"Selamat malam para pendengar setia Speak Up, saya Kai dan rekan saya-"
"Irene."
"Kami akan-"
Selama lagu untuk membuka acara diputar Irene sibuk membaca email yang masuk dengan seksama. Pandangannya tidak lepas dari layar laptop.
"Cerita ini tidak ada nama pengirimnya?"
Kai menggeleng. "Emailnya juga tidak mencantumkan nama aslinya. Memangnya kenapa?" Irene mengusap dagunya. " Ceritanya bersambung. Apakah ia akan mengirimnya lagi minggu depan?"
"Sepertinya, ia sengaja membuatnya menjadi bersambung. Agar menarik perhatian kita semua. " Irene membaca email yang dituliskan menggunakan Bahasa Korea zaman dulu. Sino Korea. "Kita ceritakan kisah ini."
"Aku Hana. Sebut saja begitu. Ini ceritaku saat aku masih berusia 20 tahunan.

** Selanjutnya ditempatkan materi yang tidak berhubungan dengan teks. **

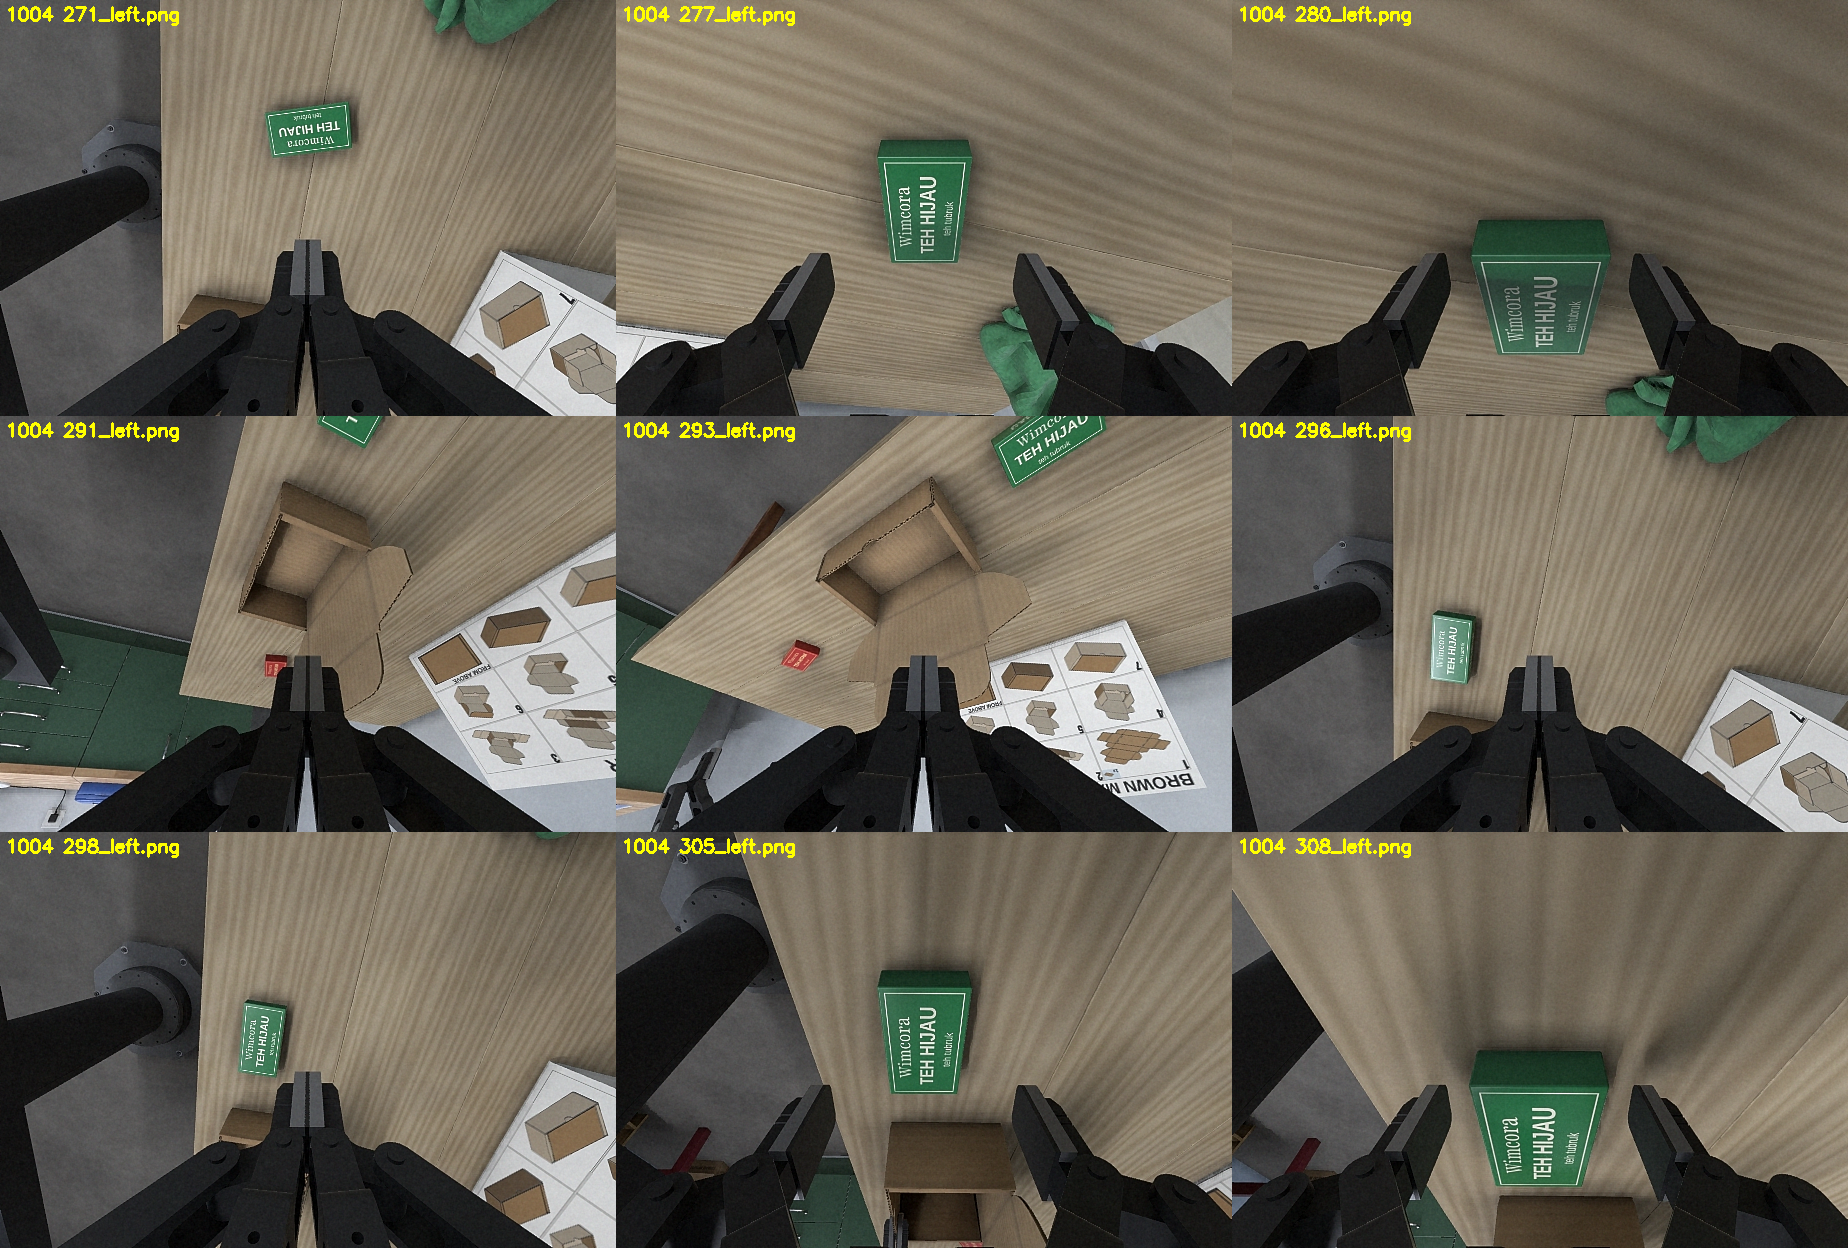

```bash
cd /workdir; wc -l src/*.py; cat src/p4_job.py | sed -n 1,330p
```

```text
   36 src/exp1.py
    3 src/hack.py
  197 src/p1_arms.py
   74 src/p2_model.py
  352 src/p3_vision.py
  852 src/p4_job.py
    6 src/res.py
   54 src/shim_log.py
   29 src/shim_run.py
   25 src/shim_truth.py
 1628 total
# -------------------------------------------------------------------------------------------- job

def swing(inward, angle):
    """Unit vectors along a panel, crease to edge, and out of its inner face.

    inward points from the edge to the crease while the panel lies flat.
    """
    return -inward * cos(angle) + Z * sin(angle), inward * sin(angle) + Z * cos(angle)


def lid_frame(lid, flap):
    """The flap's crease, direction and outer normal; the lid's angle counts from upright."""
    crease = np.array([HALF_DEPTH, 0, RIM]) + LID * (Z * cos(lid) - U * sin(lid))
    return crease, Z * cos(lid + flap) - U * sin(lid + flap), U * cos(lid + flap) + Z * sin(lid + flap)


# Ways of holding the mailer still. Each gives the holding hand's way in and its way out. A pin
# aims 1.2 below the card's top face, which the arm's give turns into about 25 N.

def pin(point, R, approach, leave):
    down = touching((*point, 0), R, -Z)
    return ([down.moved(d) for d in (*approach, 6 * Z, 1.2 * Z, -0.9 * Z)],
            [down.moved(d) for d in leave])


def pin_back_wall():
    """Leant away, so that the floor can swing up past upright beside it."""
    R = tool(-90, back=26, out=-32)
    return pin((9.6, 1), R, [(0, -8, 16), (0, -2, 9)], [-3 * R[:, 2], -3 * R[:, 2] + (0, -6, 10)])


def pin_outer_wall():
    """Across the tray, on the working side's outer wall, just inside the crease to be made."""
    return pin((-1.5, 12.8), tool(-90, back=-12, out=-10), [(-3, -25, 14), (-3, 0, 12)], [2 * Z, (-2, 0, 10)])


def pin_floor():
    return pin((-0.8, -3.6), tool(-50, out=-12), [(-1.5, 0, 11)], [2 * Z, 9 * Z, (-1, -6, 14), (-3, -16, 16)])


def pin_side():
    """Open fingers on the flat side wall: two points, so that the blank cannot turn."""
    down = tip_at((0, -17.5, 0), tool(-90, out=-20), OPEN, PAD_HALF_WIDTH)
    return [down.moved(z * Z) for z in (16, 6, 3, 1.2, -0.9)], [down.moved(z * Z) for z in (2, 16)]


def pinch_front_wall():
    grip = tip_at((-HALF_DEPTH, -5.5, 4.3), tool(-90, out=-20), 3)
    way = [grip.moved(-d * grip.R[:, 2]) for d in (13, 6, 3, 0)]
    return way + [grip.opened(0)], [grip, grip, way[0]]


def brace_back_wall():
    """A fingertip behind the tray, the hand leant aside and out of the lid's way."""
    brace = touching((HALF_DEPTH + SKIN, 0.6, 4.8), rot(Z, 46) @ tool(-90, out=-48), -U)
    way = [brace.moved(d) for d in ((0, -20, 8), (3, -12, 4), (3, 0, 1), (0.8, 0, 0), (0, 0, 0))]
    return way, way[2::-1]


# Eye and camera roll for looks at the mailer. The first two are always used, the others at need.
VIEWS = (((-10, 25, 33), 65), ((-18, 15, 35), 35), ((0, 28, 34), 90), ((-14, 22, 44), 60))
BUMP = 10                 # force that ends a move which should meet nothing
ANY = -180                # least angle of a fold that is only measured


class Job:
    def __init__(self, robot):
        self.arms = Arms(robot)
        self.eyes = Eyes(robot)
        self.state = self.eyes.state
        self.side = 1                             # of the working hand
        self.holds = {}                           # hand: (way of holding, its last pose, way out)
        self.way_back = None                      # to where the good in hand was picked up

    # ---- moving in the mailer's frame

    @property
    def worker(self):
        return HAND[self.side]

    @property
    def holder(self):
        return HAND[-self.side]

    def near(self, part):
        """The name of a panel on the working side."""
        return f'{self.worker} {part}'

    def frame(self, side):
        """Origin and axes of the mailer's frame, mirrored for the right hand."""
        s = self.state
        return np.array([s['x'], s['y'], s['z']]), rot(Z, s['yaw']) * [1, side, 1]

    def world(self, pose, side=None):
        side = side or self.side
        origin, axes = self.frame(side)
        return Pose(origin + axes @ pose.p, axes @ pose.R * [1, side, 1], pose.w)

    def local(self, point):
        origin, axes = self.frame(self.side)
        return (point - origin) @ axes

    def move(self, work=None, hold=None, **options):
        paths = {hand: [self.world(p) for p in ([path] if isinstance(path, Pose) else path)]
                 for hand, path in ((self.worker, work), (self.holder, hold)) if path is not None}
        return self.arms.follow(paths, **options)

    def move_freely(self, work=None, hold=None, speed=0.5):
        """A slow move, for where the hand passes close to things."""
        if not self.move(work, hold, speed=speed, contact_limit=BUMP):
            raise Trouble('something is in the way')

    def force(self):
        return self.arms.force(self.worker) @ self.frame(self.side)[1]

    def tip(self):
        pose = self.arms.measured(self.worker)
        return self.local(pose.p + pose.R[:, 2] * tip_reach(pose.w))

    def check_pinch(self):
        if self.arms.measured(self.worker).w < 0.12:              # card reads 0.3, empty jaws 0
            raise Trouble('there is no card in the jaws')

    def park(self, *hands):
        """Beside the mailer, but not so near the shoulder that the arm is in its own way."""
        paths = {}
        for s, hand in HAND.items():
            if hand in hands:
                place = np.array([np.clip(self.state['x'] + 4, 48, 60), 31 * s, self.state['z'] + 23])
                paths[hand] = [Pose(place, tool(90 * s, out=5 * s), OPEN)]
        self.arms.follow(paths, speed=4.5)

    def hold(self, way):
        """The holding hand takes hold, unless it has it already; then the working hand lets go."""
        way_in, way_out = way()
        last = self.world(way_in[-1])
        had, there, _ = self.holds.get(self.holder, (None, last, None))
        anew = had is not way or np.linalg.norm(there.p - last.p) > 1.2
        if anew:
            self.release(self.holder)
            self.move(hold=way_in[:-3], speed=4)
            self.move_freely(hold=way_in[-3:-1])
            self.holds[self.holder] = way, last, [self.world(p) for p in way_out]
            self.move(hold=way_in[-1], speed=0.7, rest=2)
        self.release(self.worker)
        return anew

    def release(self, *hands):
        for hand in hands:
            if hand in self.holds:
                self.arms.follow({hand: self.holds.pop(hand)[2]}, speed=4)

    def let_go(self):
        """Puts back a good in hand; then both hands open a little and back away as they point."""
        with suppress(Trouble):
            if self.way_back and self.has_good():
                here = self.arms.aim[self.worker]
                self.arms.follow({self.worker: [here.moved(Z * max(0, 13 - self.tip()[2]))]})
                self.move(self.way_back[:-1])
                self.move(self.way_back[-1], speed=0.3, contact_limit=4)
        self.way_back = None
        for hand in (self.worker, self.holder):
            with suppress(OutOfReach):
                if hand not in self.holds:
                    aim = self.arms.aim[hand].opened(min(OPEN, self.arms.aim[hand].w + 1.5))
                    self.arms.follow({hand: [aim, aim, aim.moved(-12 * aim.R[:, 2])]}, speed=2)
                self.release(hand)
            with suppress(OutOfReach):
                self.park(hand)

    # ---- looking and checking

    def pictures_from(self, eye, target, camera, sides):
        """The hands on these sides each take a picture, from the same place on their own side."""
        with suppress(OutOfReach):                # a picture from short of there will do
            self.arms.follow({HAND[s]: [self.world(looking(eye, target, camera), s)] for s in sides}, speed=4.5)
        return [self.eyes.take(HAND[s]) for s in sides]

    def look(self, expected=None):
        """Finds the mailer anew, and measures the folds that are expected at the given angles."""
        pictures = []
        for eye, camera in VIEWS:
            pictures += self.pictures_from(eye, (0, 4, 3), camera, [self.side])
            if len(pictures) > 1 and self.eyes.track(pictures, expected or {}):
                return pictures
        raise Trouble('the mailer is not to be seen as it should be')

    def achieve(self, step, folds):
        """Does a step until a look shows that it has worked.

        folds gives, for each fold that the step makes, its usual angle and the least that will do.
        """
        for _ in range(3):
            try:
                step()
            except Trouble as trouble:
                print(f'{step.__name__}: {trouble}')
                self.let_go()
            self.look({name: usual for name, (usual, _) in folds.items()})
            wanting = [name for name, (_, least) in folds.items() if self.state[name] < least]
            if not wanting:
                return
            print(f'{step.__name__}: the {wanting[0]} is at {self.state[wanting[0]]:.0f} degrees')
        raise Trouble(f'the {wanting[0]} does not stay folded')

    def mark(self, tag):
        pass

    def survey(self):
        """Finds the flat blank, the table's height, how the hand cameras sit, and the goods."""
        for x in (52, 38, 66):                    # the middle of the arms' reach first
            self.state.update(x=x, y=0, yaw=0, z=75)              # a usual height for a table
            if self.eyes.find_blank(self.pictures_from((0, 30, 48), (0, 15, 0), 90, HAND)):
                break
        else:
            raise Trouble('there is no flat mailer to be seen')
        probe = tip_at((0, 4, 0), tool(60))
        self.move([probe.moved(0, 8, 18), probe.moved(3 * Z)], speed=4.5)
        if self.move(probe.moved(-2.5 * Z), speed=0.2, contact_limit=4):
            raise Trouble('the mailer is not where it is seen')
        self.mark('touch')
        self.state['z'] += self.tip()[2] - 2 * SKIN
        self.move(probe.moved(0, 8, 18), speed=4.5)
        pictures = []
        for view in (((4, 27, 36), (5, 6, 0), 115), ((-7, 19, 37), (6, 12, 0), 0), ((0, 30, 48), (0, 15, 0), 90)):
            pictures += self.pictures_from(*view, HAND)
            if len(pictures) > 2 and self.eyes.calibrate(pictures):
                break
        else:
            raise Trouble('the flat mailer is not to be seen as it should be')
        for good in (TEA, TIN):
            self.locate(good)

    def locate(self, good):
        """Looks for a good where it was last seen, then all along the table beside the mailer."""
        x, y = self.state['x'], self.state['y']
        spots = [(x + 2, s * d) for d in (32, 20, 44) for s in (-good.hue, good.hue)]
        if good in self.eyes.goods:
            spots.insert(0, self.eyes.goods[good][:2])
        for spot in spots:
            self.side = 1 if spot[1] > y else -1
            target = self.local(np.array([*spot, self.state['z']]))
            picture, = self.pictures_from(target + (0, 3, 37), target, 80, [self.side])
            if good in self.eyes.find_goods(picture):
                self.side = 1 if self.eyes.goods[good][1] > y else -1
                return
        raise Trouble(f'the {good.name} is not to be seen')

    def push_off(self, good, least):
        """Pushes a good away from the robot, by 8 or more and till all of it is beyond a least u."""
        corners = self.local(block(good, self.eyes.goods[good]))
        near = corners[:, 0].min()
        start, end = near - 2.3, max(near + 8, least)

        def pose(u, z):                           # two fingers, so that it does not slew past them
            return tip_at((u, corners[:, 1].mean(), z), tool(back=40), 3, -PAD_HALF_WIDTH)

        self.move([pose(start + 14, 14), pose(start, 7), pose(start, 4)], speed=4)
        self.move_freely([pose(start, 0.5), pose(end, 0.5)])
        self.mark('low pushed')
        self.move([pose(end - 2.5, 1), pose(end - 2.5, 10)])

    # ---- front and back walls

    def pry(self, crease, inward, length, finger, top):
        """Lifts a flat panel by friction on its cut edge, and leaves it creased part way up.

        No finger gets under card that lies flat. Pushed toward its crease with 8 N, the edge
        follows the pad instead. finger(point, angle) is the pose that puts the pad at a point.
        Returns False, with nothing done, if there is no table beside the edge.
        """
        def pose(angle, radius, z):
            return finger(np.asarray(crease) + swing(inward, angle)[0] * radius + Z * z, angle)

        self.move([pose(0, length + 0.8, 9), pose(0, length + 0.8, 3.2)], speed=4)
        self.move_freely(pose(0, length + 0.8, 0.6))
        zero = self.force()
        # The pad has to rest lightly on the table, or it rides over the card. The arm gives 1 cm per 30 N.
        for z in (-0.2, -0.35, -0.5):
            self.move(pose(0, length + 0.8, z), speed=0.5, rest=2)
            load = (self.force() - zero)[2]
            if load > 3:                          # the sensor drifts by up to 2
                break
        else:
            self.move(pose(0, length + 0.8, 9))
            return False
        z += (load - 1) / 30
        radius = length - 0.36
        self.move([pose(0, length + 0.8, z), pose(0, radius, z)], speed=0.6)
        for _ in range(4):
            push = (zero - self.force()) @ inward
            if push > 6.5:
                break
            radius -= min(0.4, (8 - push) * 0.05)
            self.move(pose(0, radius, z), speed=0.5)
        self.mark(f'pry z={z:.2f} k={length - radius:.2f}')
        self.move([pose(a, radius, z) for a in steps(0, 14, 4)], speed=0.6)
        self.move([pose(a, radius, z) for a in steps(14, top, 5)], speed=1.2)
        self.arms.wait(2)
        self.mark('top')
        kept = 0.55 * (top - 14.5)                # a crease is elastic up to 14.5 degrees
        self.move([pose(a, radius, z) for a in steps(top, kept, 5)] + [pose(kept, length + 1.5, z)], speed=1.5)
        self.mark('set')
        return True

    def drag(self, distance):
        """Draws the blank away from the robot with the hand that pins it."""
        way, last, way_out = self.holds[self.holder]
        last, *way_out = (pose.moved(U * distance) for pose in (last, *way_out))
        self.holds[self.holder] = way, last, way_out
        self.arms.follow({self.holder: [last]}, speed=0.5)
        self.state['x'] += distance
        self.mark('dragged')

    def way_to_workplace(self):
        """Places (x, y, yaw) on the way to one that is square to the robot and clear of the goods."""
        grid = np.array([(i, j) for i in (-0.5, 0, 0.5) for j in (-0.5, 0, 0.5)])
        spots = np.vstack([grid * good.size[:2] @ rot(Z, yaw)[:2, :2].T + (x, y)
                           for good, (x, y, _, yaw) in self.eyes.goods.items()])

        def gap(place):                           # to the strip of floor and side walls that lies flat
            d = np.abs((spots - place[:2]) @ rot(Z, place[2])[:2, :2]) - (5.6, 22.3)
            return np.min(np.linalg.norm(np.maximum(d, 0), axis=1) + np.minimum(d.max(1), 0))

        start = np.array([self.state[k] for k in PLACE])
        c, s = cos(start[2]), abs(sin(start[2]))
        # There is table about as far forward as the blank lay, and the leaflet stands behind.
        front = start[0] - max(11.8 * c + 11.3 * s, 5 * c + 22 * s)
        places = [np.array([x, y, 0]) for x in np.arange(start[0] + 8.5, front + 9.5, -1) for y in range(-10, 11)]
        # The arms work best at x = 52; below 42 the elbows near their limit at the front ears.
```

Jangan tanya berapa umurku sekarang. Aku sudah terlalu tua. Mungkin sebentar lagi bertemu Tuhan. Aku serius. Aku tidak pernah membagikan cerita ini kepada siapaun di dunia real life. Namun, entah mengapa akhir-akhir ini, aku merasa tertarik dan mengirimkan emailku ke sini. Ku harap, aku tidak salah tempat.
Aku banyak berpikir bagaimana menulis dengan bahasa kekinian agar kalian tidak bosan. Semoga usahaku berhasil. Kkk~ Baiklah kita mulai. Aku seorang mahasiswi jurusan seni rupa.Ya, aku ingin bekerja di dunia seperti itu. Bagiku itu menarik.
Aku tidak aktif dalam berorganisasi. Karena aku juga kerja freelance sebagai illustrator sebagai pekerjaan tambahan. Aku bekerja part time di sebuah restoran kecil dengan jam kerja 3 jam perhari setelah aku pulang kuliah.
Semenjak awal SMA, kedua orangtuaku sibuk bertengkar. Hampir setiap malam. Jika tidak ribut, berarti ayah tidak pulang kerumah. Jujur, aku stress namun berusaha memendamnya sendiri. Aku sering melihat ibu menangis. Namun, aku tidak bisa berbuat apa-apa. Karena, jika sedang emosi, ibuku akan marah padaku dan justru memukulku.
Waktu SMA kelas 12 aku mengalami kejadian pahit yang aku alami sepanjang hidupku.Ayahku selingkuh. Didepan mataku sendiri. Ibuku bunuh diri. Dan aku tinggal sendiri. Aku sering kena bully. Dan aku sangat tersakiti. Aku sempat hampir depresi.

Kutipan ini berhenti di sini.